Sol stopped. A slow, cold smile curled his lips.

He knew that voice. It was the sound of arrogance. It was the sound of a man who thought he owned the world.

Vurok.

A cold, mirthless smile curled his lips beneath the shadow of the trees overhead.

"Found you," he whispered.

He altered his course, moving upwind. He climbed a low ridge, keeping low to the ground, his snake-skin cloak making him blur against the dark earth.

He crested the ridge and looked down into a wide, rocky depression.

There they were.

Vurok stood in the center, flanked by four lackeys…big, burly boys from the privileged clique. They were all armed with obsidian-tipped spears… weapons far superior to the wooden sticks the other kids were given. Obviously, privilege was in play.

They had surrounded a beast.

It was a Grath-Boar, also notoriously known as Spear Eaters. A massive beast found in this area. But this one was small… most likely a boarling, likely separated from its herd. Even as a kid… It was still the size of a black bear, weighing easily 600 pounds.

A dense block of muscle covered in layered bristles that looked like stone shards. Two jagged bone tusks fused with mineral deposits jutted from its jaw, glowing faintly as they struck the boys' spears.

"Surround it!" Vurok barked, standing safely behind his two largest goons. "Don't let it charge! Stab the eyes!"

SQUEEEAL!

The boarling thrashed, its hooves churning the dirt. It rammed one of the lackeys, sending him sprawling with a bruised rib, but the others jabbed their spears into its flanks.

Clang. Clang.

The spears sparked against the stone-like hide.

"It's too hard, Vurok!" one boy shouted, his face pale. "The spear won't go in!"

"Stop tickling it! Aim for the soft spots! Under the belly! Do I have to do everything myself?" Vurok screamed, his face red with frustration, yet he didn't step forward. He kept himself safe, barking orders like a king to his peasants.

Sol watched from the ridge, his eyes cold and analytical.

"Weak," Sol assessed.

Individually, Vurok's goons were trash. They were terrified, their movements sloppy. But together, under Vurok's whip-cracking command, they were a functional unit. They were slowly whittling the beast down.

"If I go down there now," Sol thought, calculating the odds, "I kill Vurok. But his four dogs will swarm me. I can take them… but I might get hurt, adding that to a panicked armored boar, I might reveal too much."

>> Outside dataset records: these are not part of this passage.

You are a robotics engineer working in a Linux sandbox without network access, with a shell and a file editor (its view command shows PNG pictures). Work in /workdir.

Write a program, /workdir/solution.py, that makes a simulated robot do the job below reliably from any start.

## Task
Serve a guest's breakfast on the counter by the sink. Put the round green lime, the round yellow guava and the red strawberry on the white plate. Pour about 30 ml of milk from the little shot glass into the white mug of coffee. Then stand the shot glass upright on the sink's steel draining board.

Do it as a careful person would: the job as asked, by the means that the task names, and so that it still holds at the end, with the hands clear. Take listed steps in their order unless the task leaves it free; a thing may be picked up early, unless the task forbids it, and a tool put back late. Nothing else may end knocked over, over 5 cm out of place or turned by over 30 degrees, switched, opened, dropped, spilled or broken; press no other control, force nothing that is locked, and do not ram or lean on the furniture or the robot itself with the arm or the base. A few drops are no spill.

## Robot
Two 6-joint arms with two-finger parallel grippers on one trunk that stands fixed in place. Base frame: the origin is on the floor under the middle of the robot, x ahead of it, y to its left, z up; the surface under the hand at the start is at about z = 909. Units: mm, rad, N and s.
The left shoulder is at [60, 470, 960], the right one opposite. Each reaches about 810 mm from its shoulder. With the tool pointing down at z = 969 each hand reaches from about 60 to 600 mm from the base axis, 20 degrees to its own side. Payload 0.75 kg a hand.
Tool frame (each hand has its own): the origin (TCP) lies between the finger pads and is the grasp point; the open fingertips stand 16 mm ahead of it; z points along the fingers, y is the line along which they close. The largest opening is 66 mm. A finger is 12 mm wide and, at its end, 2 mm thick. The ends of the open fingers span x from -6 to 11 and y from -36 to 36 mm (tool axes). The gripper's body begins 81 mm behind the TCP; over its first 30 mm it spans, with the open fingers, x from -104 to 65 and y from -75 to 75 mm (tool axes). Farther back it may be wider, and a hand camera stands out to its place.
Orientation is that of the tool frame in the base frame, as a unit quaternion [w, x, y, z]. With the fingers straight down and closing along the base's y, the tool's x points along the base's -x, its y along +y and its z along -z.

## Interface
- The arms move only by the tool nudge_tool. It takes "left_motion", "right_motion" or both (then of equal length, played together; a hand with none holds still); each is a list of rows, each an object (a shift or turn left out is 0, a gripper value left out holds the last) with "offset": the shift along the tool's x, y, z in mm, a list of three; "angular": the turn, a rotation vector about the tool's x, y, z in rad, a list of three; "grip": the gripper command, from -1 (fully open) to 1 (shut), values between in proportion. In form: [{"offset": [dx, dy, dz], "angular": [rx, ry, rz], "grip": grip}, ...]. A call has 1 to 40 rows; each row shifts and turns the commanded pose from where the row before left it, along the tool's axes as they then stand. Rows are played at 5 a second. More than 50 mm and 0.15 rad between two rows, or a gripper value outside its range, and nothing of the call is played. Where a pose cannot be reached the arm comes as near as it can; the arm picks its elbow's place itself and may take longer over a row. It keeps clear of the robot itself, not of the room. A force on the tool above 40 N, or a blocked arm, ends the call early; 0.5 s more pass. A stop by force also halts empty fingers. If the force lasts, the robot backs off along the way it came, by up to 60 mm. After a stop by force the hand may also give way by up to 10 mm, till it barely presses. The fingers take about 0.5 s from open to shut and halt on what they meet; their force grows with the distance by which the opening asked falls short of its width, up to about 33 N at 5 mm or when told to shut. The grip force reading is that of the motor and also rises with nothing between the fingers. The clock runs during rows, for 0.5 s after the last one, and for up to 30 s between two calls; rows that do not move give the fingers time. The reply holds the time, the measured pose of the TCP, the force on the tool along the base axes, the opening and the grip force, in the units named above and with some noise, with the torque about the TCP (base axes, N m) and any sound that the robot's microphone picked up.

Even with his upgrades, that was a messy equation. He didn't want a brawl. He wanted a clean execution, without leaving behind clues that can come down to hunt him.

"They are weak alone, but together they are a problem," Sol noted. "I can't take them all at once."

He needed chaos.

Sol's gaze drifted away from the fight, scanning the surrounding forest. Grath-Boars were pack animals. "Spear-Eaters," the tribe called them. They aren't the type to abandon their young, in fact, Grath-Boars were notoriously protective.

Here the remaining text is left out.